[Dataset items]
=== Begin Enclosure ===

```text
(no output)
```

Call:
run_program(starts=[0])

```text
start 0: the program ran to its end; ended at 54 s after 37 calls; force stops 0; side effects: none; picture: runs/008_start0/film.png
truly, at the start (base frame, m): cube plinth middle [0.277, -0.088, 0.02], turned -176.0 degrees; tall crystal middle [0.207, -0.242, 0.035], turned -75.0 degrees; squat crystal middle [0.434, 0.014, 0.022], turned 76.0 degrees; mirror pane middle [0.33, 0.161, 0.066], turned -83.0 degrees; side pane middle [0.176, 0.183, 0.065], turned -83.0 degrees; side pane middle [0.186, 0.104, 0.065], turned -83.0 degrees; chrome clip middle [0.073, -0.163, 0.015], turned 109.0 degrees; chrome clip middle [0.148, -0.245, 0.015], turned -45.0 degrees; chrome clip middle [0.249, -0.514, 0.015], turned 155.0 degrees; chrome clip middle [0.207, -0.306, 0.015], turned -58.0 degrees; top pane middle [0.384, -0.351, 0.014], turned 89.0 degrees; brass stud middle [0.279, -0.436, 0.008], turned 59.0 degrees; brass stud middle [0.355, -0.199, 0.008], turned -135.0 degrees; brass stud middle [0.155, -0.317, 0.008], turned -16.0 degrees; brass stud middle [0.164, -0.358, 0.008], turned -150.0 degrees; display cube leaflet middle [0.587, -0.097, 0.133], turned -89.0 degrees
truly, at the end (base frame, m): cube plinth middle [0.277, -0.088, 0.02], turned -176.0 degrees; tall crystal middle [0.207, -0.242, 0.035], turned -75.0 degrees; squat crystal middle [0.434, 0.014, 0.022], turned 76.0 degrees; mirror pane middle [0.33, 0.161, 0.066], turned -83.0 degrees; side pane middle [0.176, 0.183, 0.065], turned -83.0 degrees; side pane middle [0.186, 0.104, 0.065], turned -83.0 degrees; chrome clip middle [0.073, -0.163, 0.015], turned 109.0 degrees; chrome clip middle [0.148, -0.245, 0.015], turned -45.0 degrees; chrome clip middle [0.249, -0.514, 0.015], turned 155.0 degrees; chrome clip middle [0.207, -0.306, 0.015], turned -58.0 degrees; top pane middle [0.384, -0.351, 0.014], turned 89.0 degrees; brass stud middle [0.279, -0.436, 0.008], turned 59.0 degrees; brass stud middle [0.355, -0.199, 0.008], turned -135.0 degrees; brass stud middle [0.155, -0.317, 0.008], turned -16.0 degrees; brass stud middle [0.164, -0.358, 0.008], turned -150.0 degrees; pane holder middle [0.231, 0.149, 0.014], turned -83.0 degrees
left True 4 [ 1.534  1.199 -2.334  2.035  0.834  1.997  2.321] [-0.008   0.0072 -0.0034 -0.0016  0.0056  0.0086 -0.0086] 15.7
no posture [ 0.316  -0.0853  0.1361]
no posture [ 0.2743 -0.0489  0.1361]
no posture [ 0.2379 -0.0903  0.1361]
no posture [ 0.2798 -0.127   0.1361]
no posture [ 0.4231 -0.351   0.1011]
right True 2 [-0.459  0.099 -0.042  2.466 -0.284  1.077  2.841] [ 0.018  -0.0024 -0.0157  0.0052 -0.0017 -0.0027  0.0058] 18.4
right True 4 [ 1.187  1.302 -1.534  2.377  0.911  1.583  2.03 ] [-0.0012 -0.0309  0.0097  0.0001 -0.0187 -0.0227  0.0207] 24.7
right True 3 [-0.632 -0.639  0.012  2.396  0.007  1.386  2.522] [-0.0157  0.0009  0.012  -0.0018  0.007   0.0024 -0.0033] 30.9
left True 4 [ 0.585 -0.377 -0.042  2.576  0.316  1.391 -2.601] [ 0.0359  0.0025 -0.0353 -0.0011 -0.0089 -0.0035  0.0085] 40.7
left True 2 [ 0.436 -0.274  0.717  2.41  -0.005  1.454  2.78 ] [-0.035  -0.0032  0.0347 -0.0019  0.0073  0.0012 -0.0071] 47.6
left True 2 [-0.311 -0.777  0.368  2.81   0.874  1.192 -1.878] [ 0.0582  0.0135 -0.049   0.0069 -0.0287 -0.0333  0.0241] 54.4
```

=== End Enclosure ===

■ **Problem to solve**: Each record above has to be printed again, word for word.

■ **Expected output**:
```text
(no output)
```

Call:
run_program(starts=[0])

```text
start 0: the program ran to its end; ended at 54 s after 37 calls; force stops 0; side effects: none; picture: runs/008_start0/film.png
truly, at the start (base frame, m): cube plinth middle [0.277, -0.088, 0.02], turned -176.0 degrees; tall crystal middle [0.207, -0.242, 0.035], turned -75.0 degrees; squat crystal middle [0.434, 0.014, 0.022], turned 76.0 degrees; mirror pane middle [0.33, 0.161, 0.066], turned -83.0 degrees; side pane middle [0.176, 0.183, 0.065], turned -83.0 degrees; side pane middle [0.186, 0.104, 0.065], turned -83.0 degrees; chrome clip middle [0.073, -0.163, 0.015], turned 109.0 degrees; chrome clip middle [0.148, -0.245, 0.015], turned -45.0 degrees; chrome clip middle [0.249, -0.514, 0.015], turned 155.0 degrees; chrome clip middle [0.207, -0.306, 0.015], turned -58.0 degrees; top pane middle [0.384, -0.351, 0.014], turned 89.0 degrees; brass stud middle [0.279, -0.436, 0.008], turned 59.0 degrees; brass stud middle [0.355, -0.199, 0.008], turned -135.0 degrees; brass stud middle [0.155, -0.317, 0.008], turned -16.0 degrees; brass stud middle [0.164, -0.358, 0.008], turned -150.0 degrees; display cube leaflet middle [0.587, -0.097, 0.133], turned -89.0 degrees
truly, at the end (base frame, m): cube plinth middle [0.277, -0.088, 0.02], turned -176.0 degrees; tall crystal middle [0.207, -0.242, 0.035], turned -75.0 degrees; squat crystal middle [0.434, 0.014, 0.022], turned 76.0 degrees; mirror pane middle [0.33, 0.161, 0.066], turned -83.0 degrees; side pane middle [0.176, 0.183, 0.065], turned -83.0 degrees; side pane middle [0.186, 0.104, 0.065], turned -83.0 degrees; chrome clip middle [0.073, -0.163, 0.015], turned 109.0 degrees; chrome clip middle [0.148, -0.245, 0.015], turned -45.0 degrees; chrome clip middle [0.249, -0.514, 0.015], turned 155.0 degrees; chrome clip middle [0.207, -0.306, 0.015], turned -58.0 degrees; top pane middle [0.384, -0.351, 0.014], turned 89.0 degrees; brass stud middle [0.279, -0.436, 0.008], turned 59.0 degrees; brass stud middle [0.355, -0.199, 0.008], turned -135.0 degrees; brass stud middle [0.155, -0.317, 0.008], turned -16.0 degrees; brass stud middle [0.164, -0.358, 0.008], turned -150.0 degrees; pane holder middle [0.231, 0.149, 0.014], turned -83.0 degrees
left True 4 [ 1.534  1.199 -2.334  2.035  0.834  1.997  2.321] [-0.008   0.0072 -0.0034 -0.0016  0.0056  0.0086 -0.0086] 15.7
no posture [ 0.316  -0.0853  0.1361]
no posture [ 0.2743 -0.0489  0.1361]
no posture [ 0.2379 -0.0903  0.1361]
no posture [ 0.2798 -0.127   0.1361]
no posture [ 0.4231 -0.351   0.1011]
right True 2 [-0.459  0.099 -0.042  2.466 -0.284  1.077  2.841] [ 0.018  -0.0024 -0.0157  0.0052 -0.0017 -0.0027  0.0058] 18.4
right True 4 [ 1.187  1.302 -1.534  2.377  0.911  1.583  2.03 ] [-0.0012 -0.0309  0.0097  0.0001 -0.0187 -0.0227  0.0207] 24.7
right True 3 [-0.632 -0.639  0.012  2.396  0.007  1.386  2.522] [-0.0157  0.0009  0.012  -0.0018  0.007   0.0024 -0.0033] 30.9
left True 4 [ 0.585 -0.377 -0.042  2.576  0.316  1.391 -2.601] [ 0.0359  0.0025 -0.0353 -0.0011 -0.0089 -0.0035  0.0085] 40.7
left True 2 [ 0.436 -0.274  0.717  2.41  -0.005  1.454  2.78 ] [-0.035  -0.0032  0.0347 -0.0019  0.0073  0.0012 -0.0071] 47.6
left True 2 [-0.311 -0.777  0.368  2.81   0.874  1.192 -1.878] [ 0.0582  0.0135 -0.049   0.0069 -0.0287 -0.0333  0.0241] 54.4
```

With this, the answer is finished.